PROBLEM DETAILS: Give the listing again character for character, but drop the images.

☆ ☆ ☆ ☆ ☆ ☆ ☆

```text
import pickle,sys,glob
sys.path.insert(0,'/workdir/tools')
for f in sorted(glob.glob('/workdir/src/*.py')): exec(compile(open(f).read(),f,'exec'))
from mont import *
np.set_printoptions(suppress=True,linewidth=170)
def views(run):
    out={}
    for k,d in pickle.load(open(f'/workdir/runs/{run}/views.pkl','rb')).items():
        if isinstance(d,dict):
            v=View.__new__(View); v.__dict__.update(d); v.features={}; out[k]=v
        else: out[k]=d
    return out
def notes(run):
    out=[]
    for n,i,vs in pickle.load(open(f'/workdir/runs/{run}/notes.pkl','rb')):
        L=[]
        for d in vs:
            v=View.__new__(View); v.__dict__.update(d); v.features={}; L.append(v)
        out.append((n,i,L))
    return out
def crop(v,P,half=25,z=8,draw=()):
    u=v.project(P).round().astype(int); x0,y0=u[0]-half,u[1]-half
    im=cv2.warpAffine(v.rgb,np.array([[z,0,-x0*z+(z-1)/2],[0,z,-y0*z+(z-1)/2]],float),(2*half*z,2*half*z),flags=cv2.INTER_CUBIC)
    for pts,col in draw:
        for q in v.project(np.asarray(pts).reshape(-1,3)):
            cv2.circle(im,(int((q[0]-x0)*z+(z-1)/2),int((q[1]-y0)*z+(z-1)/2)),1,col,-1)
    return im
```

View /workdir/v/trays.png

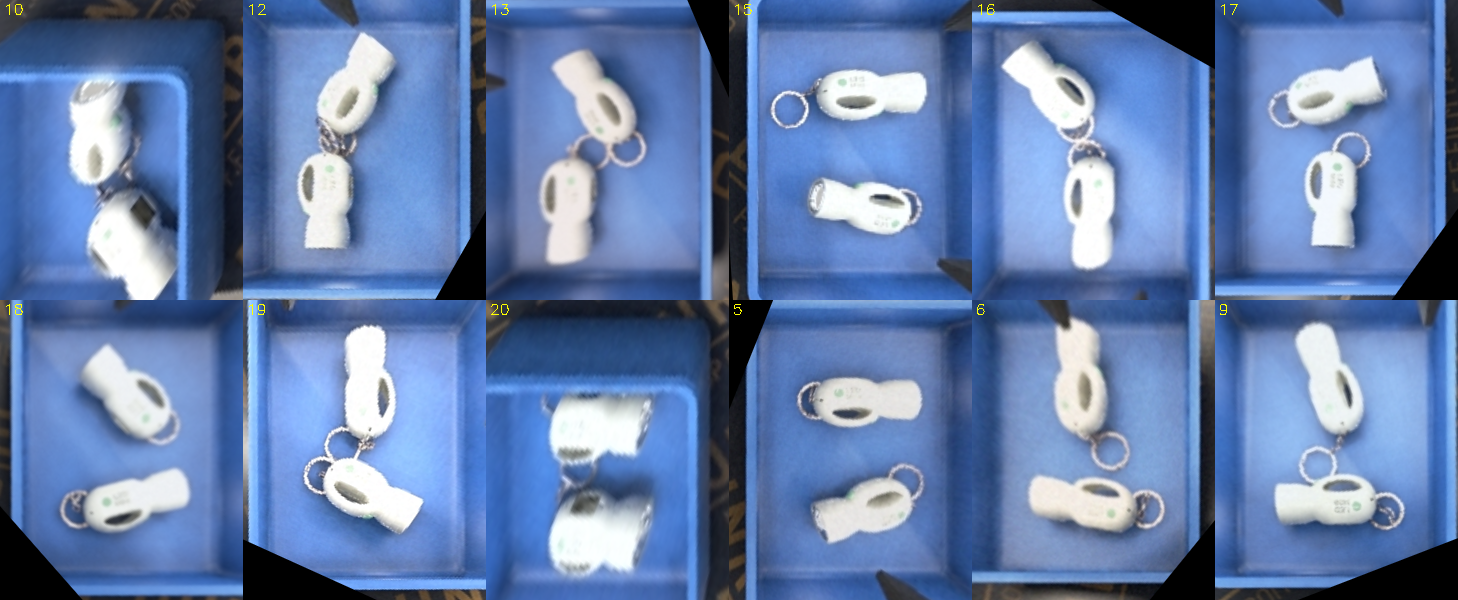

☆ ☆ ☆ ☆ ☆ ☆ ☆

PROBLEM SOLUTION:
```text
import pickle,sys,glob
sys.path.insert(0,'/workdir/tools')
for f in sorted(glob.glob('/workdir/src/*.py')): exec(compile(open(f).read(),f,'exec'))
from mont import *
np.set_printoptions(suppress=True,linewidth=170)
def views(run):
    out={}
    for k,d in pickle.load(open(f'/workdir/runs/{run}/views.pkl','rb')).items():
        if isinstance(d,dict):
            v=View.__new__(View); v.__dict__.update(d); v.features={}; out[k]=v
        else: out[k]=d
    return out
def notes(run):
    out=[]
    for n,i,vs in pickle.load(open(f'/workdir/runs/{run}/notes.pkl','rb')):
        L=[]
        for d in vs:
            v=View.__new__(View); v.__dict__.update(d); v.features={}; L.append(v)
        out.append((n,i,L))
    return out
def crop(v,P,half=25,z=8,draw=()):
    u=v.project(P).round().astype(int); x0,y0=u[0]-half,u[1]-half
    im=cv2.warpAffine(v.rgb,np.array([[z,0,-x0*z+(z-1)/2],[0,z,-y0*z+(z-1)/2]],float),(2*half*z,2*half*z),flags=cv2.INTER_CUBIC)
    for pts,col in draw:
        for q in v.project(np.asarray(pts).reshape(-1,3)):
            cv2.circle(im,(int((q[0]-x0)*z+(z-1)/2),int((q[1]-y0)*z+(z-1)/2)),1,col,-1)
    return im
```

View /workdir/v/trays.png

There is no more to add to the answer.